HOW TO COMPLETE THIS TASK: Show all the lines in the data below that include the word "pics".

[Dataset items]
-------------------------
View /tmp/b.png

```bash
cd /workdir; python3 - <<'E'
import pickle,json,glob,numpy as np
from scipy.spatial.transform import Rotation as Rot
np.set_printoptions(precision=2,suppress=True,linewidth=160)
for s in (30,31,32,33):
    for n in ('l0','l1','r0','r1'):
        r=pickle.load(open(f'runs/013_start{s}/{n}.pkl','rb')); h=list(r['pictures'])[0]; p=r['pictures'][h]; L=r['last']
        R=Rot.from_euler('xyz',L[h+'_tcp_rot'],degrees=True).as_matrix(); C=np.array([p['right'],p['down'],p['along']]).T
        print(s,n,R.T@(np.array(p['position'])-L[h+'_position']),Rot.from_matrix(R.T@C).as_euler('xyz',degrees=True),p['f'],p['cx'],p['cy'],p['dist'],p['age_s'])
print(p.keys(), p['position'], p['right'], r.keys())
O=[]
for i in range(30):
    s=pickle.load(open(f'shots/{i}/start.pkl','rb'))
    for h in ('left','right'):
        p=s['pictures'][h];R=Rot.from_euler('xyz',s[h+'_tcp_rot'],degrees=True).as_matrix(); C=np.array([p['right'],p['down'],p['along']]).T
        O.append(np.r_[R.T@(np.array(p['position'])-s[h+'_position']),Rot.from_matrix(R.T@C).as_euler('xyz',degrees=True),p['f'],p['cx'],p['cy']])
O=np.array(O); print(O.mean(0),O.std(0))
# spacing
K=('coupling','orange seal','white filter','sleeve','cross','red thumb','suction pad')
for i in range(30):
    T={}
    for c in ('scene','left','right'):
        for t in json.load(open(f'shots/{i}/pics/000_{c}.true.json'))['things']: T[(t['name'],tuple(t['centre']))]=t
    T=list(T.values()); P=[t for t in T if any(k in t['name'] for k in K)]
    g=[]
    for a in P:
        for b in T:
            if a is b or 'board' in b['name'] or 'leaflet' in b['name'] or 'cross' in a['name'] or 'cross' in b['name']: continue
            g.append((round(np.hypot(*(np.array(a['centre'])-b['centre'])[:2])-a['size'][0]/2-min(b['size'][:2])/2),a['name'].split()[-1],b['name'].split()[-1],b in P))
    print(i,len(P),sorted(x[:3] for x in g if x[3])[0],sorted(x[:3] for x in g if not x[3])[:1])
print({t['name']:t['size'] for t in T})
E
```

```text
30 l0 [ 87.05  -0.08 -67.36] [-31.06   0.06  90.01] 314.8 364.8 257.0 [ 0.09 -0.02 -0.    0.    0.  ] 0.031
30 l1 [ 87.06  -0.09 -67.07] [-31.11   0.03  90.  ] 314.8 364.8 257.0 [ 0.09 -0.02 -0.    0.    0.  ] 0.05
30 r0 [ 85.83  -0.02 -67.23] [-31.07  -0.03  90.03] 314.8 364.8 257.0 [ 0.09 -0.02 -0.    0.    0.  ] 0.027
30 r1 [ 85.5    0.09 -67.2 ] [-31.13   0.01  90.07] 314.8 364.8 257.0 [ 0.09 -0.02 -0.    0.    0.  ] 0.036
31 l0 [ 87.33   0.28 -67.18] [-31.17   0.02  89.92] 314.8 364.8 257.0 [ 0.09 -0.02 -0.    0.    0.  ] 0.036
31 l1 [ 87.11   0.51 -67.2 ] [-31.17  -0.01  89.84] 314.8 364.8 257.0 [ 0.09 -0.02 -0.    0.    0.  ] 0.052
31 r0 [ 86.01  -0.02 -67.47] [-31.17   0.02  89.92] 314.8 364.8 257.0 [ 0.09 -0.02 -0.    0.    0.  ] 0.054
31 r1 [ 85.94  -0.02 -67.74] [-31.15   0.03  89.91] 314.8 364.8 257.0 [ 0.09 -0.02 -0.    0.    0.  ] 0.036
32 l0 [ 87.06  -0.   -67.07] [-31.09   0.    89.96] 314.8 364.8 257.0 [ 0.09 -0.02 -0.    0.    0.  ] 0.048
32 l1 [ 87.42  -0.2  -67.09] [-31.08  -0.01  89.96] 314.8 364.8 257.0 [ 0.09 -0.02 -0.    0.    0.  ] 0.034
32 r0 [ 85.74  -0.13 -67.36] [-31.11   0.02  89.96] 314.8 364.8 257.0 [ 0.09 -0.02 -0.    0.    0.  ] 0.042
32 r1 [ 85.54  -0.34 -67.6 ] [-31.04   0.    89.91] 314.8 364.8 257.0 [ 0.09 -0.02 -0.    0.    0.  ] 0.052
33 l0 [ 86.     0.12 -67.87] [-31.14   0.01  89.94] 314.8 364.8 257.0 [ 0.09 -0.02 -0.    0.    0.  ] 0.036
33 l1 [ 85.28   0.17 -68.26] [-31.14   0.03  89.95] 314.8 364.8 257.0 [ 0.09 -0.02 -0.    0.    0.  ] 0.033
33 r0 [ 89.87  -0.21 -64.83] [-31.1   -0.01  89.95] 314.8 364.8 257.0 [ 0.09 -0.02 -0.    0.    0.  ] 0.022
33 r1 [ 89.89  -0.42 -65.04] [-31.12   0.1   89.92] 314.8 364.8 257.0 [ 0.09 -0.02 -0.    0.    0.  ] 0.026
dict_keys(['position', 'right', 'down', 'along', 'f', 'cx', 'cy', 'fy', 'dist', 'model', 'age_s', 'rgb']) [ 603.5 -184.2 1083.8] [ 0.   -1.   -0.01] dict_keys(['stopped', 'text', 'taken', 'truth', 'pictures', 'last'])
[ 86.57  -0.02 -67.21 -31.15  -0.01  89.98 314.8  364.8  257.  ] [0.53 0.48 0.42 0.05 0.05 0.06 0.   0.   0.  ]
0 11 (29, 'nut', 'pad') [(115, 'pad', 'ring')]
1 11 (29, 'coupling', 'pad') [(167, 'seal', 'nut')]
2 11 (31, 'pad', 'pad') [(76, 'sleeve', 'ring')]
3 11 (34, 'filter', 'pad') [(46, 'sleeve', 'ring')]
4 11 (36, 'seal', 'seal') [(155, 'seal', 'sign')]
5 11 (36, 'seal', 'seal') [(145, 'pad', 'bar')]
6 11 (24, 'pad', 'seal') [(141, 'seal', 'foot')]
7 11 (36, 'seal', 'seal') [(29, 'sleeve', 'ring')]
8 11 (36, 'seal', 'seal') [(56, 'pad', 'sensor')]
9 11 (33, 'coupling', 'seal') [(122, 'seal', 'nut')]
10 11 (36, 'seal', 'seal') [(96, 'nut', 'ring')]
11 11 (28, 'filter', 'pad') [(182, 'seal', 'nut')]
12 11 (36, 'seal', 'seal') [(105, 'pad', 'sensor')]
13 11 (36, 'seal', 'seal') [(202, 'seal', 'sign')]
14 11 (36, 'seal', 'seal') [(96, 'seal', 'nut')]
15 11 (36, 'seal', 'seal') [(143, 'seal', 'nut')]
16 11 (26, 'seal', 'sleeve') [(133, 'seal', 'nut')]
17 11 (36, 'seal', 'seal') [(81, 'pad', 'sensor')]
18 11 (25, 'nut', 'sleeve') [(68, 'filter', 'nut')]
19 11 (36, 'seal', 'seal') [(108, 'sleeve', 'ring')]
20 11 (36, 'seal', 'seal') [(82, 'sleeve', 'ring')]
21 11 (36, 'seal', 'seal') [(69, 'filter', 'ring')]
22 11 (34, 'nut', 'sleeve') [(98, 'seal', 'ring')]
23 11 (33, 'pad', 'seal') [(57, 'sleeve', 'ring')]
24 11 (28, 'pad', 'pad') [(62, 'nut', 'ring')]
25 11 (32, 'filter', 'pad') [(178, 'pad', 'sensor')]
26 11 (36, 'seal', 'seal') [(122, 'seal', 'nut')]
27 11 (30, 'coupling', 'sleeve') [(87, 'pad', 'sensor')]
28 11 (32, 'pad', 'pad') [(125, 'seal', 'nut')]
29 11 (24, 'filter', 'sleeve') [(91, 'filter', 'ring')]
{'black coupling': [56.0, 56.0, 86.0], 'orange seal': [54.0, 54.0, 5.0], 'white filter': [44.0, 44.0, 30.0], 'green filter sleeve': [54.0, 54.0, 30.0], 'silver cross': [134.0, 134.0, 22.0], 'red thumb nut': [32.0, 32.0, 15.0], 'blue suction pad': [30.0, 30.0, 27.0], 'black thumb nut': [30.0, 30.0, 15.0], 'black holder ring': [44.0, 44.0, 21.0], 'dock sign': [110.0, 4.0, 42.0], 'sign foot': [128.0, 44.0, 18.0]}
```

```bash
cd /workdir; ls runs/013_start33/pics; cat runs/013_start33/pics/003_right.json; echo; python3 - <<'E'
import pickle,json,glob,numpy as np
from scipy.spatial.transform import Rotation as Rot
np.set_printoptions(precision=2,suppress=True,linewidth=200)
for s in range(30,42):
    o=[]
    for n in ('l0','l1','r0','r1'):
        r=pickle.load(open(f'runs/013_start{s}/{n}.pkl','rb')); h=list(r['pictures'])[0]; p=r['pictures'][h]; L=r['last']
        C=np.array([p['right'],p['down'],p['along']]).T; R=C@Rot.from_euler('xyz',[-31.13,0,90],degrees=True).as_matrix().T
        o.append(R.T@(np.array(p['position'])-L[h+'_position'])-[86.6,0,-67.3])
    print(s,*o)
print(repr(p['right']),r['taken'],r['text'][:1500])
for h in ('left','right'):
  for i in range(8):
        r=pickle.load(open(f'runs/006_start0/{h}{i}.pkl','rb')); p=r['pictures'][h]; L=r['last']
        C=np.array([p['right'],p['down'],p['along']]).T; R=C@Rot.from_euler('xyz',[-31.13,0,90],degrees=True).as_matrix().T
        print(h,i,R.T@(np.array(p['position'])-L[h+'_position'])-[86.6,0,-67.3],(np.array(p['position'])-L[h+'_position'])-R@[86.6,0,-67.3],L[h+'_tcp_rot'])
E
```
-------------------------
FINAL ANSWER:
        for t in json.load(open(f'shots/{i}/pics/000_{c}.true.json'))['things']: T[(t['name'],tuple(t['centre']))]=t
cd /workdir; ls runs/013_start33/pics; cat runs/013_start33/pics/003_right.json; echo; python3 - <<'E'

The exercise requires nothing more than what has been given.